Deben perdonarme si les digo que en ese momento me sentía feliz, un poco extraño dadas las circunstancias. Pero yo sentía como un tarnsman, y un tarnsman me comprendería. Conozco pocas sensaciones tan magníficas y divinas como compartir el vuelo de un tarn.

Y yo era un tarnsman, era uno de esos hombres que prefería la silla de montar de uno de esos feroces titanes al trono de un Ubar.

Se dice que si uno ha sido alguna vez un tarnsman, ya no puede prescindir de estos pájaros gigantescos, y creo que esto es cierto. Uno es consciente de que debe dominar al tarn o de lo contrario, será devorado por él. Se sabe que se trata de un animal libre y maligno. Todo tarnsman sabe que su animal puede volverse contra él en cualquier momento, de forma inesperada. Y a pesar de todo no elige otra vida. Una y otra vez monta al ave con alegría en su corazón, tira de la primera rienda y, con un grito, urge al monstruo para que levante el vuelo. Más que todo el oro del mundo, por encima de los innumerables cilindros de Ar valora aquellos momentos sublimes, solitarios en las alturas, en los que, expuesto al viento, él y el ave se encuentran unidos como si fueran un solo ser. Diré para concluir que me sentía gozoso de volver a montar mi tarn.

Por debajo del ave se oyó de pronto un gemido fuerte, tembloroso, un sonido incontrolado de desamparo, proveniente de la presa dorada sostenida por sus garras.

Me recriminé haber sido tan inconsciente. Mi alegría al sentirme de nuevo volando me había hecho olvidar completamente a la Tatrix. ¡Qué terrible debía haberle parecido a ella nuestro viaje de cientos de metros sobre las llanuras de Tharna, presa en las garras del animal, sin saber si en cualquier momento no la arrojarían al vacío o la llevarían a cualquier peñasco donde sería desgarrada por el pico monstruoso y las terribles garras del tarn!

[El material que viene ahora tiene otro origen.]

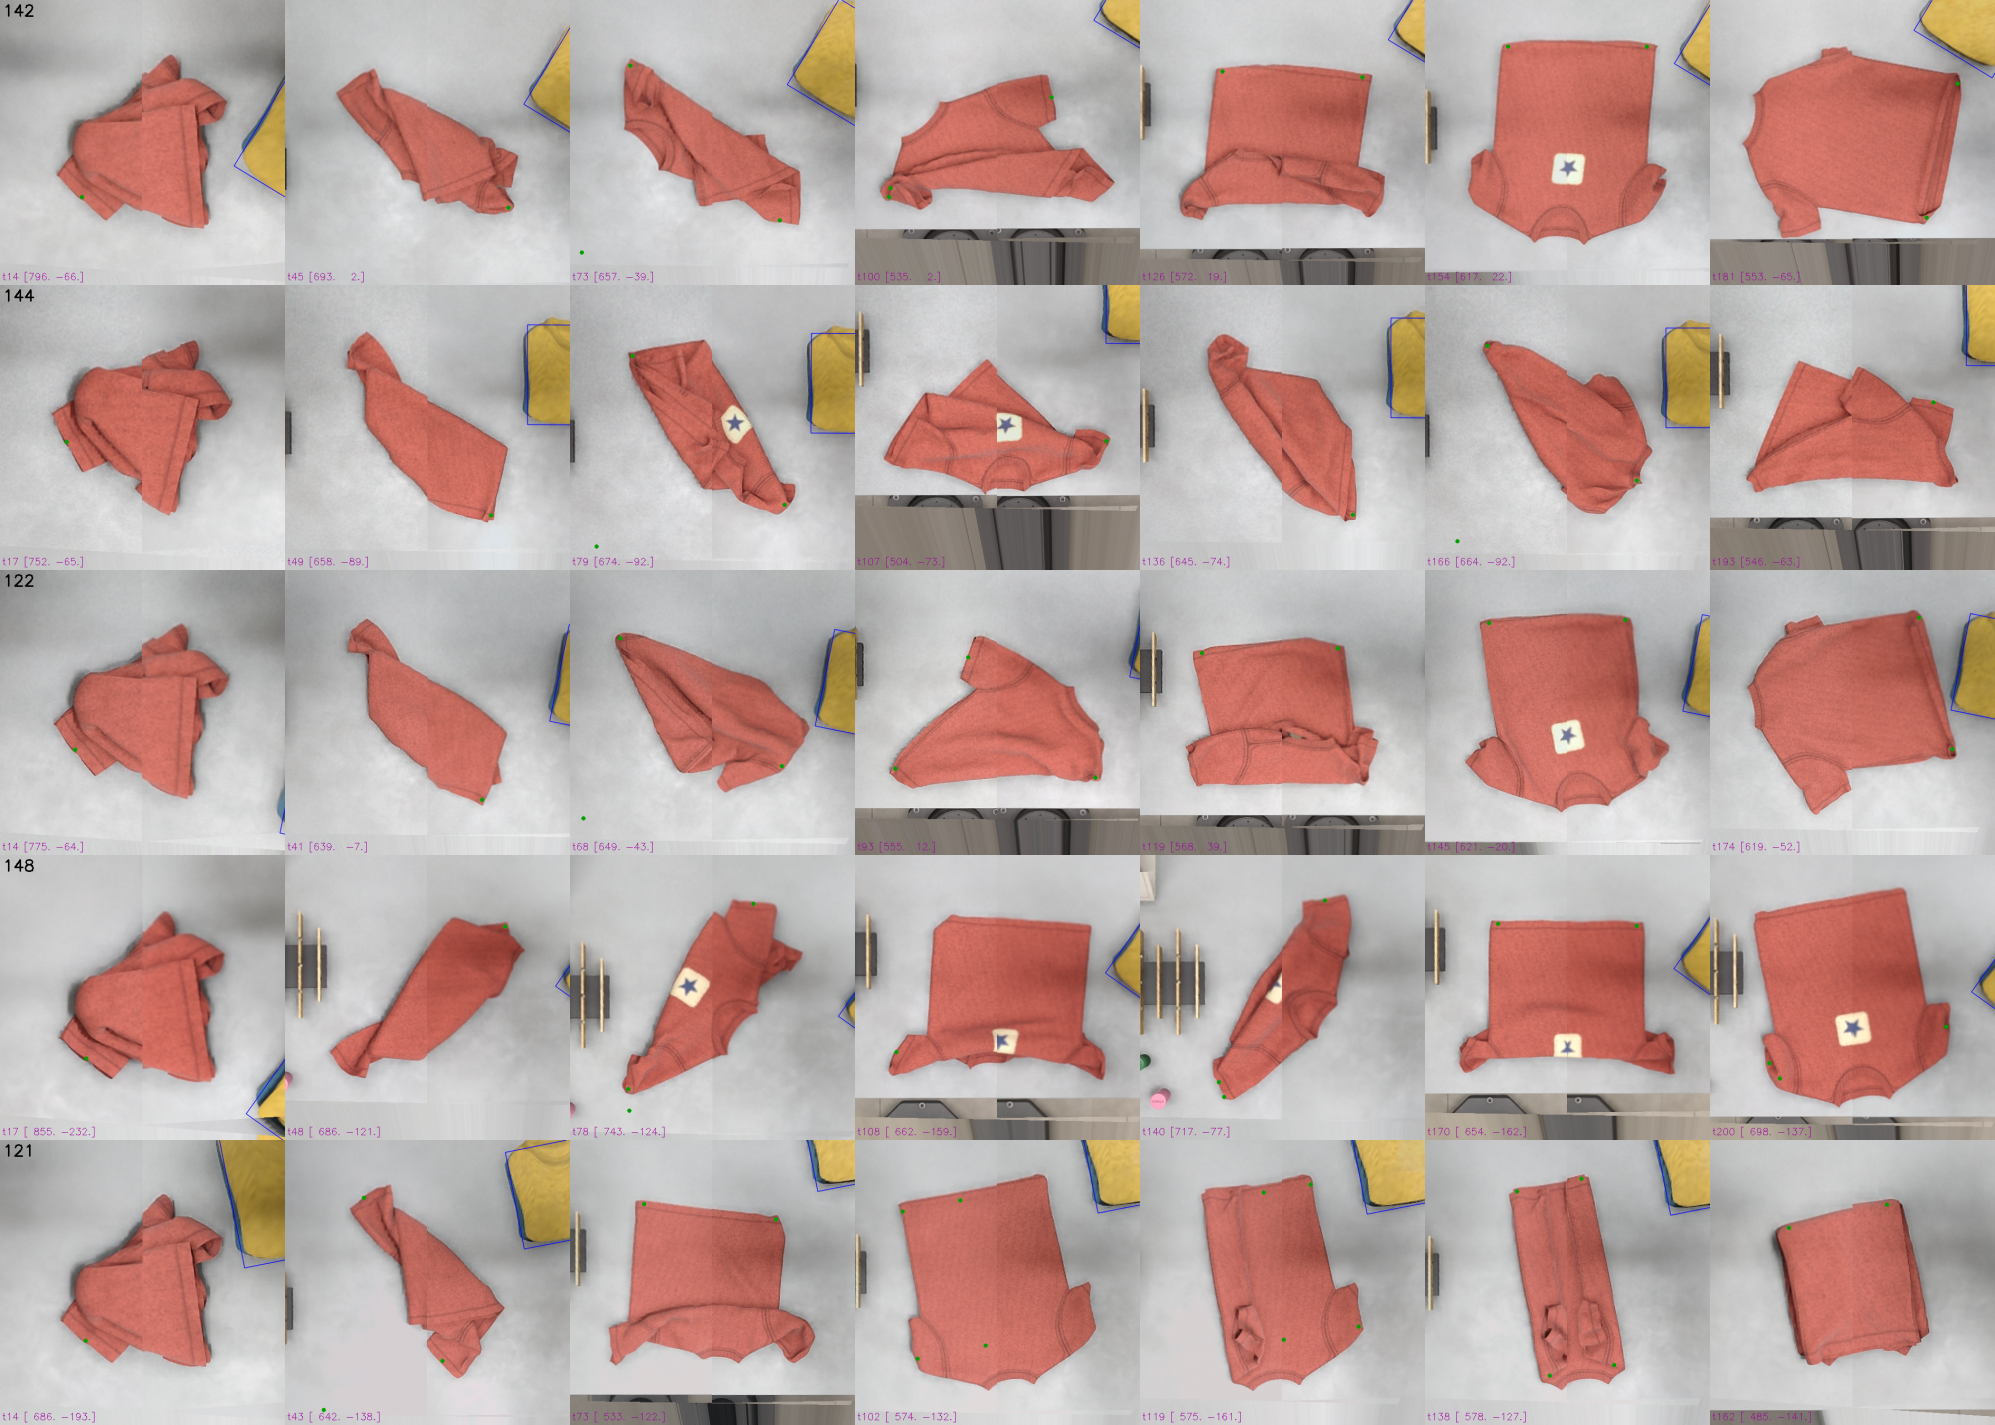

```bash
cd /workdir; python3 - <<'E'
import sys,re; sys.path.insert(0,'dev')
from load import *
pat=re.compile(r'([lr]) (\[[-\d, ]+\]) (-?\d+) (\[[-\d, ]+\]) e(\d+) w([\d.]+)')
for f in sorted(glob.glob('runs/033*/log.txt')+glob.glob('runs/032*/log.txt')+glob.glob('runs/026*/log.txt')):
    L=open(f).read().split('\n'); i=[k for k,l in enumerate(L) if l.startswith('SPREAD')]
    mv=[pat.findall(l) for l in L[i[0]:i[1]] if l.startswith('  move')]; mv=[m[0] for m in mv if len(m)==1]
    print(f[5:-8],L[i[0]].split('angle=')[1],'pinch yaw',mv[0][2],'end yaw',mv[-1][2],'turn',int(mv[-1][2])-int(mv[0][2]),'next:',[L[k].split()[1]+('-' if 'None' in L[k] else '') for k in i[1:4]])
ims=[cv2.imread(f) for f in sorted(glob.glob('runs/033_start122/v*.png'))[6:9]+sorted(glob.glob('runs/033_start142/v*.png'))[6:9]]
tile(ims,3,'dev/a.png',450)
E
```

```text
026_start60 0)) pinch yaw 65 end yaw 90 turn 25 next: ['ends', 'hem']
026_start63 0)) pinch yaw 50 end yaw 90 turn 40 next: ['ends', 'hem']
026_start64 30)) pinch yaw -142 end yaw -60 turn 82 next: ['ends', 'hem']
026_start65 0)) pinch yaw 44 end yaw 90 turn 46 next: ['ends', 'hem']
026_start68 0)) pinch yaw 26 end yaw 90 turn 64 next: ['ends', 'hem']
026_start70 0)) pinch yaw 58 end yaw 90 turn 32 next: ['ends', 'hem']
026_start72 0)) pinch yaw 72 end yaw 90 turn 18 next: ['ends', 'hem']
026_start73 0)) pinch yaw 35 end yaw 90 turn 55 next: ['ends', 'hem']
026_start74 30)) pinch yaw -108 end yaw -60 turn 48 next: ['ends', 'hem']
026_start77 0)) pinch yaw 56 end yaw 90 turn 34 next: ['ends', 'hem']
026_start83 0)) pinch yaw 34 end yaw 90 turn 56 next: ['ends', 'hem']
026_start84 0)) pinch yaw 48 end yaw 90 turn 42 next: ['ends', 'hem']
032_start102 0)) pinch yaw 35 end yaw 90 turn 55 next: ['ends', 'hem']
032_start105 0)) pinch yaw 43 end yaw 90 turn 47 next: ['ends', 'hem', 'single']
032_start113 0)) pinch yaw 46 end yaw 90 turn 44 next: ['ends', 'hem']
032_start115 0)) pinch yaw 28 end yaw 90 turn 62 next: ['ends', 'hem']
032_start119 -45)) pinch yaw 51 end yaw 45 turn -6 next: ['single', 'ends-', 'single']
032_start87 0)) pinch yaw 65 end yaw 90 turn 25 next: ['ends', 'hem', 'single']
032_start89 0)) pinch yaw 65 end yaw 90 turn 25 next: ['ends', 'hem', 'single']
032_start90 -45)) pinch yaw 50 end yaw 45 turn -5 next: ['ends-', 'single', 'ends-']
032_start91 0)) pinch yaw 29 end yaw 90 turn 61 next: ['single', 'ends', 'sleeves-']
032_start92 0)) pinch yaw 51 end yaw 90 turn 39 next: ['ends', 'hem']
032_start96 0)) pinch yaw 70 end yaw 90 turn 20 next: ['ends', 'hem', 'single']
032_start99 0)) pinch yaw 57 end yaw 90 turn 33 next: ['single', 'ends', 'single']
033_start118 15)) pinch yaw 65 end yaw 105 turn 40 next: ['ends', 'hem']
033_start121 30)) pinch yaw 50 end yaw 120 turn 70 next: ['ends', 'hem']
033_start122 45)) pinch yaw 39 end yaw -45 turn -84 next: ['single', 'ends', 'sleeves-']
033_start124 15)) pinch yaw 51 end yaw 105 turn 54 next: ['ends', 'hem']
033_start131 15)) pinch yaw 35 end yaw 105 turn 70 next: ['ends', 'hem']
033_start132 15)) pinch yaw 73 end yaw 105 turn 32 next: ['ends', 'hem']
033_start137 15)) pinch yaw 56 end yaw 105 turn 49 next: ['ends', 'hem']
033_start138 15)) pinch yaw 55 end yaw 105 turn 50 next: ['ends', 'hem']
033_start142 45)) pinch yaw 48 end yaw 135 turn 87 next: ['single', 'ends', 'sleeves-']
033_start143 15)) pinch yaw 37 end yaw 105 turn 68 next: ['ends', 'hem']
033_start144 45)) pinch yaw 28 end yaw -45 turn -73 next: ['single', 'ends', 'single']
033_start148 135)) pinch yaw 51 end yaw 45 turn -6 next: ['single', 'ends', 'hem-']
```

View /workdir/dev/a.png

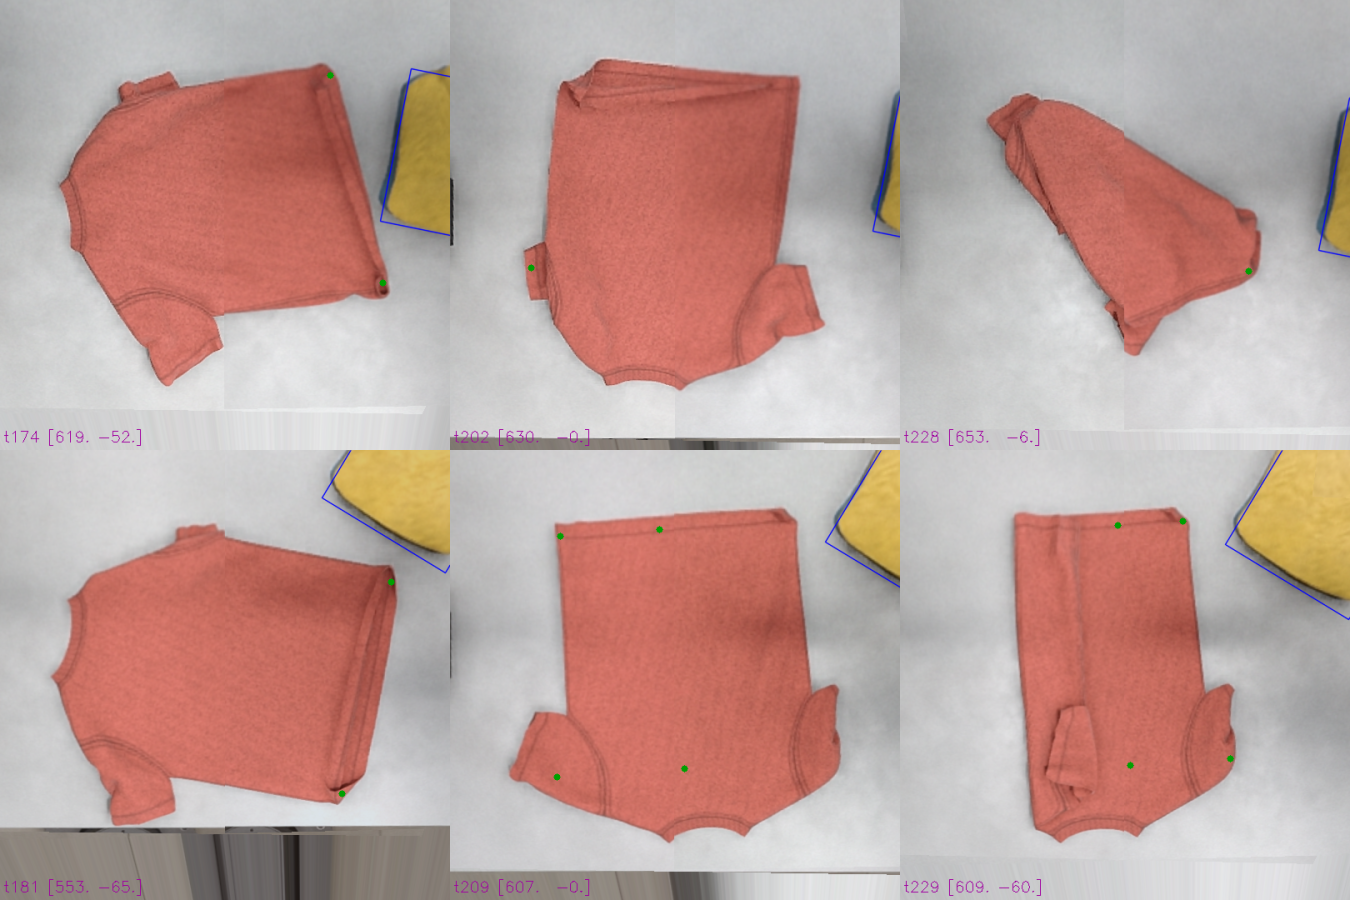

Me volví para ver si me perseguían. Los perseguidores no podían dejar de aparecer a pie o sobre tarns. Tharna no mantenía una gran caballería de tarns, pero seguramente lanzaría al menos algunos escuadrones de tarnsmanes para rescatar y vengar a la Tatrix. El hombre de Tharna, que desde su nacimiento está educado de tal modo que se considera un ser inferior e indigno, y en el mejor de los casos, un torpe animal de carga, no es casi nunca un buen tarnsman Sin embargo yo sabía que había tarnsmanes en Tharna, buenos jinetes, pues el nombre de esta ciudad gozaba de respeto entre las aguerridas y hostiles ciudades goreanas. Sus tarnsmanes serían mercenarios u hombres como Thorn, Capitán de Tharna que, a pesar de su educación, habían conservado cierta altivez y un mínimo de orgullo de casta.

Oteé el cielo en vano. Todavía no se advertía ninguna de las pequeñas manchas que me hubieran indicado que otros tarns hubiesen partido de Tharna. El cielo estaba azul y vacío. Hacía rato que el último tarnsman debía haber alzado el vuelo, pero yo no vi nada.

Mi presa dorada lanzó otro gemido.

A unos cuarenta pasangs de distancia divisé algunos picos rocosos que se elevaban en una gran llanura llena de flores de talendro, una delicada flor de pétalos amarillos, con la que las jóvenes goreanas suelen hacer guirnaldas.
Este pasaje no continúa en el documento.